Наконец свет в зале погас, началось представление, и вот, после недолгого разогрева, на сцену вышла Фрэн и запела. Я отчасти надеялся, что она все же откажется от прослушивания, предъявит-таки ультиматум: «Раз вы не станете слушать Джеки, значит, я не соглашусь, чтобы вы слушали меня».
Она не сделала этого. Если во время своей первой записи она и чувствовала себя неуверенно, то в этот вечер Фрэн пела как соловей.
Когда она закончила петь, публика зашлась от восторга. Ребята из Си-би-эс расплылись в довольных улыбках.

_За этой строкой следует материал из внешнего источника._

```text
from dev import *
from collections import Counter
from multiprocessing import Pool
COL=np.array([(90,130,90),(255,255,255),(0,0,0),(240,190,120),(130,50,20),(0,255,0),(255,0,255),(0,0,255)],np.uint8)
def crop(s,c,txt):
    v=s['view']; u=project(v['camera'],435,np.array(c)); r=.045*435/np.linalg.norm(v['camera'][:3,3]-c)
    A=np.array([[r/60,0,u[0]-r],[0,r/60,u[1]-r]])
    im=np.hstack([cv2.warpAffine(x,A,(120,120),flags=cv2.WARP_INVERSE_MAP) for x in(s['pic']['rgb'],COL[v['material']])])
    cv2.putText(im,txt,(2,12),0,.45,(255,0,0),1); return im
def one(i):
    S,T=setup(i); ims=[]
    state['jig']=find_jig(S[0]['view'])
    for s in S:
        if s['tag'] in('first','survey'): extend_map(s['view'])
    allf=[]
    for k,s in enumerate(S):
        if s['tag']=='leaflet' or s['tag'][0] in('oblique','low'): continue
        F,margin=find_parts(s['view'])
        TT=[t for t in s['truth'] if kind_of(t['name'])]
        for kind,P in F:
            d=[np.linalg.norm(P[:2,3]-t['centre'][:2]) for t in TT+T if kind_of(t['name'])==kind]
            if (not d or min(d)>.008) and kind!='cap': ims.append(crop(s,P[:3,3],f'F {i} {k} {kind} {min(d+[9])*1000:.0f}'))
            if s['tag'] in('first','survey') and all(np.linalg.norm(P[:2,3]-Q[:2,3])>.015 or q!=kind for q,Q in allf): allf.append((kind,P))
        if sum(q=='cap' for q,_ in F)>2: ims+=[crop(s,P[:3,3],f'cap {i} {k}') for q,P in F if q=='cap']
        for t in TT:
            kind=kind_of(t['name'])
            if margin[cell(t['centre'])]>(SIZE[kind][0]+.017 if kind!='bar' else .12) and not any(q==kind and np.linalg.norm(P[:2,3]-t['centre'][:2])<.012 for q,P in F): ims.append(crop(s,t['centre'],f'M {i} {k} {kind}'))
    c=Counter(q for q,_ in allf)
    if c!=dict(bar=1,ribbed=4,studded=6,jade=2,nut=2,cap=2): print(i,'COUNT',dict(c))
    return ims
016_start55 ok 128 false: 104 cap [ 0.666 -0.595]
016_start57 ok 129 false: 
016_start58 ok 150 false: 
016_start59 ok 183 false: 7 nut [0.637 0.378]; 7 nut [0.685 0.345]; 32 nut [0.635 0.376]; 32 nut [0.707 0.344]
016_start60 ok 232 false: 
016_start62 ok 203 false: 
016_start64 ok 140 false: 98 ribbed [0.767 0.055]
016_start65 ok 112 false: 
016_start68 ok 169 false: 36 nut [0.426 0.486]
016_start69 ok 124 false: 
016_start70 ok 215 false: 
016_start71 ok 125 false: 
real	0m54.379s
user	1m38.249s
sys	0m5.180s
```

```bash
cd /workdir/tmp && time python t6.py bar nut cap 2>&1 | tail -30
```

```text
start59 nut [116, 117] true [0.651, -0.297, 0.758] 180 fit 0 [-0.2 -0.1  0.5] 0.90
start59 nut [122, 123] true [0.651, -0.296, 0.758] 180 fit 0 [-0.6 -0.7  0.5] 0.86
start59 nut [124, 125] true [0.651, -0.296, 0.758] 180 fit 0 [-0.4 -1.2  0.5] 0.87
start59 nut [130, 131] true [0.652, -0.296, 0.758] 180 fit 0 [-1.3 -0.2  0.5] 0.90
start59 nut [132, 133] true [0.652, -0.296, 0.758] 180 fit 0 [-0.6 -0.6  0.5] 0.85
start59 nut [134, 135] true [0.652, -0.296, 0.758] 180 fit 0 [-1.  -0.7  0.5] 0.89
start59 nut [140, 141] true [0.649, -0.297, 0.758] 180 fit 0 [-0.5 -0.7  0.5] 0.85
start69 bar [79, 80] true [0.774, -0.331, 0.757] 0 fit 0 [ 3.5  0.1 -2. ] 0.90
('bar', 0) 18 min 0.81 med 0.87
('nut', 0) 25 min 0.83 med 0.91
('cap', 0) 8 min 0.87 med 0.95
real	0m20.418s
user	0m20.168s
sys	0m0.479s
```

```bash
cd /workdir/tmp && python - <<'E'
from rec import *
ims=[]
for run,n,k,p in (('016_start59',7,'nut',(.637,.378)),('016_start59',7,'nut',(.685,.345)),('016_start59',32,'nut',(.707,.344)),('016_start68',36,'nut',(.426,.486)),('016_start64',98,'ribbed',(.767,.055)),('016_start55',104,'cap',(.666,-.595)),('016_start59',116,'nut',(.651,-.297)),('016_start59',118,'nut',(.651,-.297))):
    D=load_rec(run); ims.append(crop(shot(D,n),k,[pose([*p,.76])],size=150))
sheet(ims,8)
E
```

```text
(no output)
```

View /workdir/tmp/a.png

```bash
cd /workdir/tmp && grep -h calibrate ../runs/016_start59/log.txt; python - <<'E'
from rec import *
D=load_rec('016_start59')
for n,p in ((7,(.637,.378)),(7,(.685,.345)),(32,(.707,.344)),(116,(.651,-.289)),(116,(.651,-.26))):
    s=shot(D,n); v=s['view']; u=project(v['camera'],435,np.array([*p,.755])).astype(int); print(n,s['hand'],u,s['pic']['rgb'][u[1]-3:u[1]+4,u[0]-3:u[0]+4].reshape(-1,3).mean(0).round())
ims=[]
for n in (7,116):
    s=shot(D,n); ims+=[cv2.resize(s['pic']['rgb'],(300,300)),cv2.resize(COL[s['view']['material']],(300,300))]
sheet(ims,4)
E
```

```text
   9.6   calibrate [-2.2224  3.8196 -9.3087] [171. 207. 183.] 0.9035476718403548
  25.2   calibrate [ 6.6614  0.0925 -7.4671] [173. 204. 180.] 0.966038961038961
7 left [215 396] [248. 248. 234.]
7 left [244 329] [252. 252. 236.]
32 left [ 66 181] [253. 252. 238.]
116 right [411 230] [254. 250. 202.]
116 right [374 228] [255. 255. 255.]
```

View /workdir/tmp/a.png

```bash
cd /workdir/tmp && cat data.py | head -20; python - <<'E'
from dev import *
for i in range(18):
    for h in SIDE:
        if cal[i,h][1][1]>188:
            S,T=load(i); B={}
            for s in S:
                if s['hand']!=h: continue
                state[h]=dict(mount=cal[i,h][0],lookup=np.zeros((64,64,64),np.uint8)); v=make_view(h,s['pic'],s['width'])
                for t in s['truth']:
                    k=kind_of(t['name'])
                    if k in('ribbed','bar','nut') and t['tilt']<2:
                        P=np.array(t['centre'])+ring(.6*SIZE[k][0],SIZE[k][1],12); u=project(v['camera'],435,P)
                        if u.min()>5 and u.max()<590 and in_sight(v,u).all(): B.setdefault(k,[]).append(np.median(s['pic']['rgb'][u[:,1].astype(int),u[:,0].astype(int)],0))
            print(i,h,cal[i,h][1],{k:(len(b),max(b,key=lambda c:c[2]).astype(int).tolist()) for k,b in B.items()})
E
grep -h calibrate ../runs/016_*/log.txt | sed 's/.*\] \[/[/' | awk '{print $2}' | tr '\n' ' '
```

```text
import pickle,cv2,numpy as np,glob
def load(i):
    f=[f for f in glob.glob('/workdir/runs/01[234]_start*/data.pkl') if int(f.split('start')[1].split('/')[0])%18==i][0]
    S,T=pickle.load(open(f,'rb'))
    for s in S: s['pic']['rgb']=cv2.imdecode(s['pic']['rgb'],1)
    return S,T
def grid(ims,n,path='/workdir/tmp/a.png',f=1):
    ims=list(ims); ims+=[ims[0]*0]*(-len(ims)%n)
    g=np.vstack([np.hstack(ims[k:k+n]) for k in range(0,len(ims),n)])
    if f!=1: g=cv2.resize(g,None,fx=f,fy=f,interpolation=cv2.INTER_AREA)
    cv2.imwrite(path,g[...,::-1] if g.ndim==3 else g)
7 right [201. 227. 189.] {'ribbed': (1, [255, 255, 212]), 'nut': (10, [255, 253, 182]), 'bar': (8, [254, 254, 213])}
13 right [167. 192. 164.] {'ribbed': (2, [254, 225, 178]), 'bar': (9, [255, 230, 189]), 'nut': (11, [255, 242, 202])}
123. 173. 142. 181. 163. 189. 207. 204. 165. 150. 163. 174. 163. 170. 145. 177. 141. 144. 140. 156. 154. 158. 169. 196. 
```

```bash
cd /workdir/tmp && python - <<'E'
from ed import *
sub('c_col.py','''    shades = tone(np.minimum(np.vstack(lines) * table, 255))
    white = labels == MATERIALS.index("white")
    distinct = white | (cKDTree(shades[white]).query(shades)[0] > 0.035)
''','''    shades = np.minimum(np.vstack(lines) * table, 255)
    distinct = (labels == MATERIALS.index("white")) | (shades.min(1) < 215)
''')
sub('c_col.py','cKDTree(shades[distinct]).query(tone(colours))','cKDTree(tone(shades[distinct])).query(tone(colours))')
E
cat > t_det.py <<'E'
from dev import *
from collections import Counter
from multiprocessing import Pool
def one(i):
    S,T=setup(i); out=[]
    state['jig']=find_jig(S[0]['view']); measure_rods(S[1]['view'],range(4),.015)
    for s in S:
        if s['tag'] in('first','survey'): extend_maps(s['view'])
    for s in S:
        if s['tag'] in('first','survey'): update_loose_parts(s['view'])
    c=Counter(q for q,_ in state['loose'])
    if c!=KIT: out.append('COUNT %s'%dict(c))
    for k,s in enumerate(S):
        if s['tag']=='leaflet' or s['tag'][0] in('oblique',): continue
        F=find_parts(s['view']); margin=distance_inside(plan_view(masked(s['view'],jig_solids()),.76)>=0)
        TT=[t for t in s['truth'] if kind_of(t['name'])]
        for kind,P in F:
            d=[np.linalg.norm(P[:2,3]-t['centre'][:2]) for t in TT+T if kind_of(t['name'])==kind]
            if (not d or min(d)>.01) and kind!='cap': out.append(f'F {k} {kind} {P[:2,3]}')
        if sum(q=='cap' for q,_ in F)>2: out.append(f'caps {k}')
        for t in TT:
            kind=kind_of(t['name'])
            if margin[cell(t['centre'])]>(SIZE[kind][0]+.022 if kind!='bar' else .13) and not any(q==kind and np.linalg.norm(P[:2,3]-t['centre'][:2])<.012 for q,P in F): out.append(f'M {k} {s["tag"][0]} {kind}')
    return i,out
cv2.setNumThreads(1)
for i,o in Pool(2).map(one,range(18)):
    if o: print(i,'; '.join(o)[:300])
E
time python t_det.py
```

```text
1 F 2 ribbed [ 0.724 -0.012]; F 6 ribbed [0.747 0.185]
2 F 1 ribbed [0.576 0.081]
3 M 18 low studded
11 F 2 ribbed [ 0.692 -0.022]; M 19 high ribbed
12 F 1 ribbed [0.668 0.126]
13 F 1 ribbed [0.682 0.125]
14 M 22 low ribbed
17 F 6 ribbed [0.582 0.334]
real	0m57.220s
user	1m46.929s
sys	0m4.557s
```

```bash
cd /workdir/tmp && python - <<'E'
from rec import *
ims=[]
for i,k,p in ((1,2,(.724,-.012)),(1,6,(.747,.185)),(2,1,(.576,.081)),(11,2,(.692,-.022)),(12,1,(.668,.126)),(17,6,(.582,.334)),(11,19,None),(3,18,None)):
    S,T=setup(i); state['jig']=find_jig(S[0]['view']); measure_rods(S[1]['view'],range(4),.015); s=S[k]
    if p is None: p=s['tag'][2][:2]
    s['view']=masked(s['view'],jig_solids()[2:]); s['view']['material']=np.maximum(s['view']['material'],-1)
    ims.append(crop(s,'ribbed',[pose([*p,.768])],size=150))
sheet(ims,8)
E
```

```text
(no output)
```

По окончании представления Сид с позволения управляющего клубом занял его кабинет и устроил там совещание с Фрэн и двумя агентами с телевидения. Я ждал, когда они закончат обсуждать дела. Ждать пришлось недолго. Ну, разумеется. Много ли времени понадобилось на то, чтобы сказать Фрэн, что она была великолепна, что они от нее без ума, хотят платить ей большие деньги и взять к себе на телевидение?
Совсем немного.
Двое ребят с Си-би-эс вышли из кабинета первыми, с довольно-покровительственным видом: еще бы — им удалось найти талант столь очевидный, что и слепой заметил бы. Потом вышел Сид. Следом — Фрэнсис.
Фрэн подошла ко мне, она собиралась что-то сказать. Но ничего не сказала, поняв, что все, чего бы она сейчас ни произнесла, будет неправильно. Просто поцеловала меня. И ушла.
В следующий раз, когда мне приведется поцеловать Фрэнсис, она уже будет звездой. В следующий — и последний раз.
Часть III
В журнале «Лайф» была опубликована фотография симпатичной маленькой девочки с симпатичными кудряшками, прыгающей со скакалкой на тротуаре где-то на тихой окраине некоего среднего американского городка. Это был лучший образ лучшей поры детства: когда дети еще слишком малы, чтобы знать про такие страшные вещи, как Великая депрессия или Вторая мировая война. Слишком малы, чтобы знать про пыльные бури и лагеря смерти. Для детишек 1950-х существовали только Дэйви Крокетт[25] и Всемогущее Телевидение, обручи Хулахуп. В жизни были сплошные забавы да радости. Как и положено. Детишки должны развлекаться, играть, смеяться и все такое. Дети должны быть детьми. Они не должны быть мучениками и героями, не должны быть солдатами переднего края в гражданской войне.